I don’t know what it will mean if things go badly at the sentencing in January. Could they really reunify with one parent who’s going to have to work and get them to school and manage everything when they’ve been used to having both parents share the load? Money goes into this question too, where a family used to living on two incomes is going to be pressed by having just one. Plus there’s the twist that Lee and I said that if something happened that was going to significantly delay reunification, we’d want the kids to move to a home where they could stay more permanently. I’m choosing not to think about that side of things. I love the peace we have when I’m not caring for three little kids, but I want them to go somewhere better, go home when they go. I’m just figuring that for a non-violent offender who’s been holding down a full-time job, working hard to be an appropriate parent, avoiding any of the situations that caused the parents trouble in the first place, time served will be plenty and the parents can be reunited outside jail and get back on track toward reunification soon after.

I haven’t talked much about the future with Val and Alex, but they know that they’ll be with their family for Christmas and that their incarcerated parent won’t be there. I think they were both a bit relieved to hear the truth, and I’d given Val’s teacher and counselor a heads-up and let her know that they were both prepared to talk to her about it. I just found out that her school has some sort of support group for kids with incarcerated parents, and while I’m not sure that’s necessary or helpful for her in kindergarten, I’m glad to know about it. Val said she wants to have a letter from her incarcerated parent that she can keep in her backpack to look at when she’s stressed or sad, and I think that sounds reasonable. We’re going to work together tonight to send a letter and some photos and ask if we can get a letter for each kid back. Even though neither kid can read, having that should help them feel better.

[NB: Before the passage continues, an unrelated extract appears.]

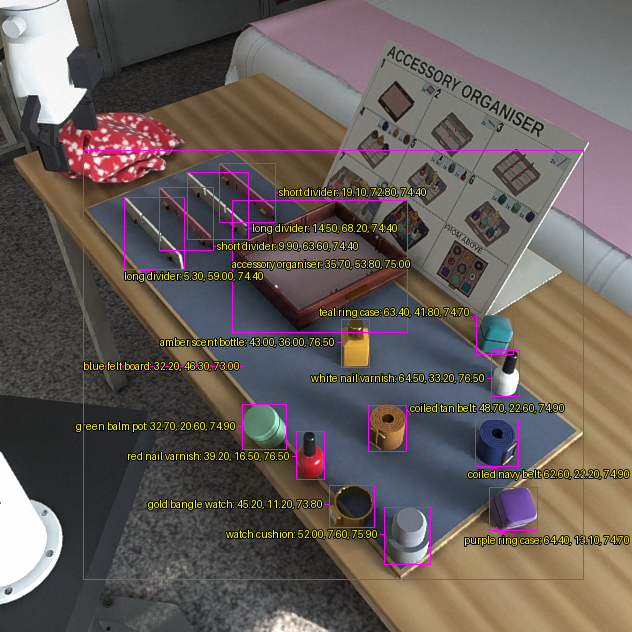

I know we have a lot of big conversations coming and that the kids are going to have bigger negative feelings. They’d been facing a lot of that anyway, I think just getting more conflicted after they’ve been with us for long enough (two months) to feel settled here but also extending their family visits so that they’re very much aware of what they’re missing. It’s just hard, maybe more so at the holidays. I’ve talked with the kids a lot about when they’ll do Christmas with us and when they’ll do it with their family and that they won’t be missing out on anything, but I’m not sure if they believe me. To cover my bases, I’ll have St. Nick leave them presents overnight, because my classmates from German families always celebrated this and I don’t want them left out if schoolmates are getting little presents and they’re getting nothing. I haven’t had the chance to ask the parent I get to talk to whether this is a family tradition, but I’ll be doing it anyway. If St. Nick doesn’t come next year, well, that’s about a different kind of lie that grown-ups tell children (and one I feel very conflicted about, but it’ll be a “Well, these are your presents for St. Nicholas Day and what a surprise!” and I hope I’ll be able to avoid any conversation about supernatural invaders in the night) and all I know is that for this year there are a lot of people who love them and are hoping for the best for them and their family. That’s not a bad thing.